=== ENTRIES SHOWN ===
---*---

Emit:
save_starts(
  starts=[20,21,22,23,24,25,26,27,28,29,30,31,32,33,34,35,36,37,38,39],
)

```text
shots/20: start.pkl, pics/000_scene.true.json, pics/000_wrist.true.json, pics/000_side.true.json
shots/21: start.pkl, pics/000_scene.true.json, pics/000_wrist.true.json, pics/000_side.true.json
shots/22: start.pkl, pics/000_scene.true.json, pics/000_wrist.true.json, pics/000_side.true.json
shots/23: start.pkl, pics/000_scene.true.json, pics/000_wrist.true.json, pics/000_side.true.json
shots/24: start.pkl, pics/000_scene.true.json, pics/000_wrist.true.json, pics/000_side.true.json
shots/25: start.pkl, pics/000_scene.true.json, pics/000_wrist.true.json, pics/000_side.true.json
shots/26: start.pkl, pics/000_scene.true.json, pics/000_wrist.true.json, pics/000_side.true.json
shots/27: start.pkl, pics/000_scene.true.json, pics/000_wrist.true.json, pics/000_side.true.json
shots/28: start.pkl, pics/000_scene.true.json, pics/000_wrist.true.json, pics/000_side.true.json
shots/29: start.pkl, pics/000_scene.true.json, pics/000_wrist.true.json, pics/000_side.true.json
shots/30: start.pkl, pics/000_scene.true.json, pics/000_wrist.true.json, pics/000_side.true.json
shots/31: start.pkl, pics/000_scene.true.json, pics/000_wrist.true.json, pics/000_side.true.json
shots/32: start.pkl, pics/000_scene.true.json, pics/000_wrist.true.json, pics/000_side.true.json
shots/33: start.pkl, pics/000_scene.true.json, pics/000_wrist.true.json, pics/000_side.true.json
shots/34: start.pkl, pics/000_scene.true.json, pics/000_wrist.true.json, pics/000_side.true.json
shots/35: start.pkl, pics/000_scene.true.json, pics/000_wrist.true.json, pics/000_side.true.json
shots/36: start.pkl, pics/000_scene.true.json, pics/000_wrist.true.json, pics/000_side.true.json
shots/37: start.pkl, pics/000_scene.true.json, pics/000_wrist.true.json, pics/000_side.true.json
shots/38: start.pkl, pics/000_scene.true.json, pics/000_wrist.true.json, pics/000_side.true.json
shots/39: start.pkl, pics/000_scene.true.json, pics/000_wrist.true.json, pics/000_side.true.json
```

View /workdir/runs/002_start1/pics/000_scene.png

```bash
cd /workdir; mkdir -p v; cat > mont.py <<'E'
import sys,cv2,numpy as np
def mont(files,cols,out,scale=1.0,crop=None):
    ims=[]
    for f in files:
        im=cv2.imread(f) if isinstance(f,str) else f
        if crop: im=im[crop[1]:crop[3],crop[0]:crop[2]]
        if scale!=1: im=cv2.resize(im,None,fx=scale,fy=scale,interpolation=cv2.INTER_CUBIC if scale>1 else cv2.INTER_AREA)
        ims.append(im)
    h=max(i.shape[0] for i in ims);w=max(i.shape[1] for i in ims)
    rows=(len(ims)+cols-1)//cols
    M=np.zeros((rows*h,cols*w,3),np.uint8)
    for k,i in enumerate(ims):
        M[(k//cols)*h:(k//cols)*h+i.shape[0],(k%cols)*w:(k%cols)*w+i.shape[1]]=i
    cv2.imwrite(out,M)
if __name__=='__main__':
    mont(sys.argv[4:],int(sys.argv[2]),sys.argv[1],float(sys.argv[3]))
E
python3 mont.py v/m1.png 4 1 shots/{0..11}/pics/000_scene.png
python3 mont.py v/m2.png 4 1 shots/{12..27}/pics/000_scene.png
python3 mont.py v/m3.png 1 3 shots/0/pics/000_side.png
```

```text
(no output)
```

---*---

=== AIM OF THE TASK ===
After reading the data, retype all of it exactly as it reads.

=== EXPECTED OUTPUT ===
Emit:
save_starts(
  starts=[20,21,22,23,24,25,26,27,28,29,30,31,32,33,34,35,36,37,38,39],
)

```text
shots/20: start.pkl, pics/000_scene.true.json, pics/000_wrist.true.json, pics/000_side.true.json
shots/21: start.pkl, pics/000_scene.true.json, pics/000_wrist.true.json, pics/000_side.true.json
shots/22: start.pkl, pics/000_scene.true.json, pics/000_wrist.true.json, pics/000_side.true.json
shots/23: start.pkl, pics/000_scene.true.json, pics/000_wrist.true.json, pics/000_side.true.json
shots/24: start.pkl, pics/000_scene.true.json, pics/000_wrist.true.json, pics/000_side.true.json
shots/25: start.pkl, pics/000_scene.true.json, pics/000_wrist.true.json, pics/000_side.true.json
shots/26: start.pkl, pics/000_scene.true.json, pics/000_wrist.true.json, pics/000_side.true.json
shots/27: start.pkl, pics/000_scene.true.json, pics/000_wrist.true.json, pics/000_side.true.json
shots/28: start.pkl, pics/000_scene.true.json, pics/000_wrist.true.json, pics/000_side.true.json
shots/29: start.pkl, pics/000_scene.true.json, pics/000_wrist.true.json, pics/000_side.true.json
shots/30: start.pkl, pics/000_scene.true.json, pics/000_wrist.true.json, pics/000_side.true.json
shots/31: start.pkl, pics/000_scene.true.json, pics/000_wrist.true.json, pics/000_side.true.json
shots/32: start.pkl, pics/000_scene.true.json, pics/000_wrist.true.json, pics/000_side.true.json
shots/33: start.pkl, pics/000_scene.true.json, pics/000_wrist.true.json, pics/000_side.true.json
shots/34: start.pkl, pics/000_scene.true.json, pics/000_wrist.true.json, pics/000_side.true.json
shots/35: start.pkl, pics/000_scene.true.json, pics/000_wrist.true.json, pics/000_side.true.json
shots/36: start.pkl, pics/000_scene.true.json, pics/000_wrist.true.json, pics/000_side.true.json
shots/37: start.pkl, pics/000_scene.true.json, pics/000_wrist.true.json, pics/000_side.true.json
shots/38: start.pkl, pics/000_scene.true.json, pics/000_wrist.true.json, pics/000_side.true.json
shots/39: start.pkl, pics/000_scene.true.json, pics/000_wrist.true.json, pics/000_side.true.json
```

View /workdir/runs/002_start1/pics/000_scene.png

```bash
cd /workdir; mkdir -p v; cat > mont.py <<'E'
import sys,cv2,numpy as np
def mont(files,cols,out,scale=1.0,crop=None):
    ims=[]
    for f in files:
        im=cv2.imread(f) if isinstance(f,str) else f
        if crop: im=im[crop[1]:crop[3],crop[0]:crop[2]]
        if scale!=1: im=cv2.resize(im,None,fx=scale,fy=scale,interpolation=cv2.INTER_CUBIC if scale>1 else cv2.INTER_AREA)
        ims.append(im)
    h=max(i.shape[0] for i in ims);w=max(i.shape[1] for i in ims)
    rows=(len(ims)+cols-1)//cols
    M=np.zeros((rows*h,cols*w,3),np.uint8)
    for k,i in enumerate(ims):
        M[(k//cols)*h:(k//cols)*h+i.shape[0],(k%cols)*w:(k%cols)*w+i.shape[1]]=i
    cv2.imwrite(out,M)
if __name__=='__main__':
    mont(sys.argv[4:],int(sys.argv[2]),sys.argv[1],float(sys.argv[3]))
E
python3 mont.py v/m1.png 4 1 shots/{0..11}/pics/000_scene.png
python3 mont.py v/m2.png 4 1 shots/{12..27}/pics/000_scene.png
python3 mont.py v/m3.png 1 3 shots/0/pics/000_side.png
```

```text
(no output)
```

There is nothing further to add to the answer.